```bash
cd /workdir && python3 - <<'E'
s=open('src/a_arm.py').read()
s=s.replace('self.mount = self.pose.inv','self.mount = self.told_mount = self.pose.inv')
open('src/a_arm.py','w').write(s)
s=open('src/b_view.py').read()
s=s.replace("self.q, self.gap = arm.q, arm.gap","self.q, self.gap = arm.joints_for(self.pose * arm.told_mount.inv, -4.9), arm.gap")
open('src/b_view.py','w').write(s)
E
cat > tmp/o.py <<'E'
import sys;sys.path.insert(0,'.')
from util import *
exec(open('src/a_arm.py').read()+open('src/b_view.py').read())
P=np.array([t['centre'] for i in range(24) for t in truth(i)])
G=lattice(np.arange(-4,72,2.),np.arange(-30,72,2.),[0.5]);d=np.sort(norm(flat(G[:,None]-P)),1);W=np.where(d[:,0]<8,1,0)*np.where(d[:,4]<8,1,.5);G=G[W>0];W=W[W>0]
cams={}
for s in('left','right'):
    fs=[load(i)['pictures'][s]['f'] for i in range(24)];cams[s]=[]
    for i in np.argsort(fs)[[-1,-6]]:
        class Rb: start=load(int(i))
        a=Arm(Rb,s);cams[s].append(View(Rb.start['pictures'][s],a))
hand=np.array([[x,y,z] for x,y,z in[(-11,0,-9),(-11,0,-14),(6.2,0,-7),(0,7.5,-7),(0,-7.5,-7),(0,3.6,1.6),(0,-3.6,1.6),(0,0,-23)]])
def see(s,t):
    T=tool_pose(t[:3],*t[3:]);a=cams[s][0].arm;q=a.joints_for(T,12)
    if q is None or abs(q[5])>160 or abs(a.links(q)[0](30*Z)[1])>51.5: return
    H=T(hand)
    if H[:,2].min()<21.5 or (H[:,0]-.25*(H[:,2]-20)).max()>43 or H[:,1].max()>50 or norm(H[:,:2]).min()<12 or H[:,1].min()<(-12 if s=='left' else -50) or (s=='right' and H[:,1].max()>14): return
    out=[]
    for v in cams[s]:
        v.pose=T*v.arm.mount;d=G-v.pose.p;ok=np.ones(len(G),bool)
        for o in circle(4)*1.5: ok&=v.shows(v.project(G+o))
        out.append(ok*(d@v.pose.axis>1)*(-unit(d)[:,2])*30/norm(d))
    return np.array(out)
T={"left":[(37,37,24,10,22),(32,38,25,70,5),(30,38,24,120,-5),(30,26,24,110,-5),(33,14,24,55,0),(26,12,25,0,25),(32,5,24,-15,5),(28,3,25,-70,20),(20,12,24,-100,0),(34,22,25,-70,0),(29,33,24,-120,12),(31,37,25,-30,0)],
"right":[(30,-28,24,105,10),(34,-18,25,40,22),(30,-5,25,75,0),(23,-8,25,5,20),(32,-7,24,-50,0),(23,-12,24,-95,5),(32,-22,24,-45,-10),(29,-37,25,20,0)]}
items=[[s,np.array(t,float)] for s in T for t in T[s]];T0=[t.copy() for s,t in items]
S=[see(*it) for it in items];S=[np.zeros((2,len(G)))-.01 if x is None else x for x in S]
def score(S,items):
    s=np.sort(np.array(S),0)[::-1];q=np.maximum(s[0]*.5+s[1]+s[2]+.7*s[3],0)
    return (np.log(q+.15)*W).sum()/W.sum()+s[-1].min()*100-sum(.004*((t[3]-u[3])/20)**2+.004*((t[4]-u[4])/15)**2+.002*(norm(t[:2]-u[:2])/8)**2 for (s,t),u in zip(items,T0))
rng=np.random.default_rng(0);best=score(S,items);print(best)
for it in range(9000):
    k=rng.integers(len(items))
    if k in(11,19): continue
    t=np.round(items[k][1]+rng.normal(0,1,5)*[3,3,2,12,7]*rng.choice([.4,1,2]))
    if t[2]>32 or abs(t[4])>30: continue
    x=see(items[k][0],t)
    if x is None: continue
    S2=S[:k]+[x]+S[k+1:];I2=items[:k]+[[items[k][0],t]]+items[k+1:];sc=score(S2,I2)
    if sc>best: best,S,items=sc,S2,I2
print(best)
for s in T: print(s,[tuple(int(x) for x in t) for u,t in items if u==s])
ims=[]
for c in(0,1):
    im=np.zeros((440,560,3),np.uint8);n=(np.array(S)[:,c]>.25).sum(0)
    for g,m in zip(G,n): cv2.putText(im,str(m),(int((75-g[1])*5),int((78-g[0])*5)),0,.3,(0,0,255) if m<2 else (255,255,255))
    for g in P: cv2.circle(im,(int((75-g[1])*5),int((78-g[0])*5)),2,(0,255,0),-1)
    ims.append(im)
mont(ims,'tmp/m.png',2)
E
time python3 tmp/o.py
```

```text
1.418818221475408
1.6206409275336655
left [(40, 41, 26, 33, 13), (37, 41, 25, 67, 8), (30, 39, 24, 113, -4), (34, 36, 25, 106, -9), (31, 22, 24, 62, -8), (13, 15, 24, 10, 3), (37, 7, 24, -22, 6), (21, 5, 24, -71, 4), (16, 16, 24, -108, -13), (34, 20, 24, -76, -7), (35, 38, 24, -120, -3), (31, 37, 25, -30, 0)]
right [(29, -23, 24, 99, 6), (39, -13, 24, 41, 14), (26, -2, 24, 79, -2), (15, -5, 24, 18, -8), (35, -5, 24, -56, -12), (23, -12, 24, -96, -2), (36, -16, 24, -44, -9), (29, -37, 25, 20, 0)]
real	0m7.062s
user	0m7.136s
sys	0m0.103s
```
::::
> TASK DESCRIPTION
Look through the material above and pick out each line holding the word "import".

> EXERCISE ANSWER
import sys;sys.path.insert(0,'.')
from util import *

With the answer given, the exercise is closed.